В первые годы Майер и один, и с девочками много гулял по Иерусалиму даже в отчаянную жару, пытаясь разглядеть в колеблющемся воздухе, шумно поднимающем вверх свои пыльные струи, невидимые, обычно зыбкие линии и очертания. Он силился увидеть второй контур, почувствовать вкус событий, которые давно миновали, он рылся в прошедшем времени, как патологоанатом, пытаясь отчленить и взвесить почки, селезенку, сердце, чтобы докопаться до правды — умерло оно, это время, или бессмертно. Он заходил в фалафельные, с наслаждением уплетал душистые жаренные в масле гороховые шарики, в шаурменных — раскаленное мясо с крупными кольцами белого лука, он посетил все без исключения закопченные нисуды Старого города, довольствуясь в обычной жизни крайне скромным рационом, он пил гранатовый сок, что давили арабы грязными руками прямо на пыльных улицах, ища ответы и прививая себе этот мир как новый зеленый побег, как высший сорт плода, плода воображения, чувства, новую жизненную ветку.
И привитое приросло.
Однажды во время будничной прогулки на заходе солнца Майер увидел Христа. Он с дочерьми поднимался на Храмовую гору, мимо Стены Плача, где, как всегда, исступленно молились евреи. Закатное солнце подкрашивало панораму то в синеватые, то в розоватые тона, множество стенаний и бормотаний сливались в единый молитвенный поток, который, завиваясь золотым кренделем, поднимался к небесам.

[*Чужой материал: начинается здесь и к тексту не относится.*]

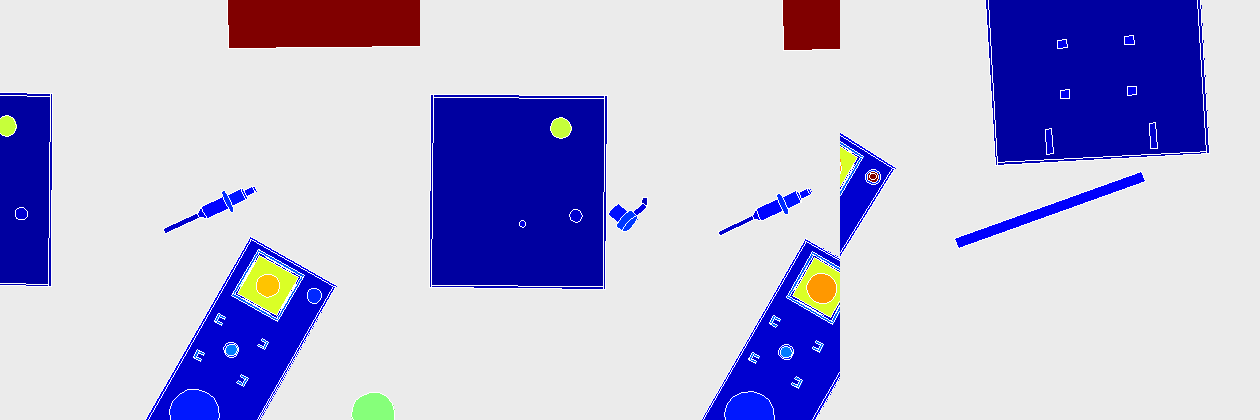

Вдруг на западном склоне появились два молодых человека, худощавых, в коротких холщовых полосатых штанишках и ярких шапочках. Один из них нес пластиковый белый стол, а другой два таких маленьких, словно детских стульчика.
Они громко говорили по-арабски, жестикулировали, показывали в сторону мечети Аль-Акса, казавшейся в закатных лучах рубиново-красной. Внезапно они остановились прямо посреди дороги, заставив толпу обходить их с разных сторон, поставили стол и стулья на землю, достали из заплечных мешков два банных полотенца, желтых с красной и синей каймой, и принялись старательно стелить их вместо скатерти на пластиковый облезлый стол. Поверх положили еду, ничего предосудительного — пару красных яблок, медного цвета луковицу, несколько головок молодого чеснока, алые помидоры, полголовы овечьего сыра, кукурузные лепешки.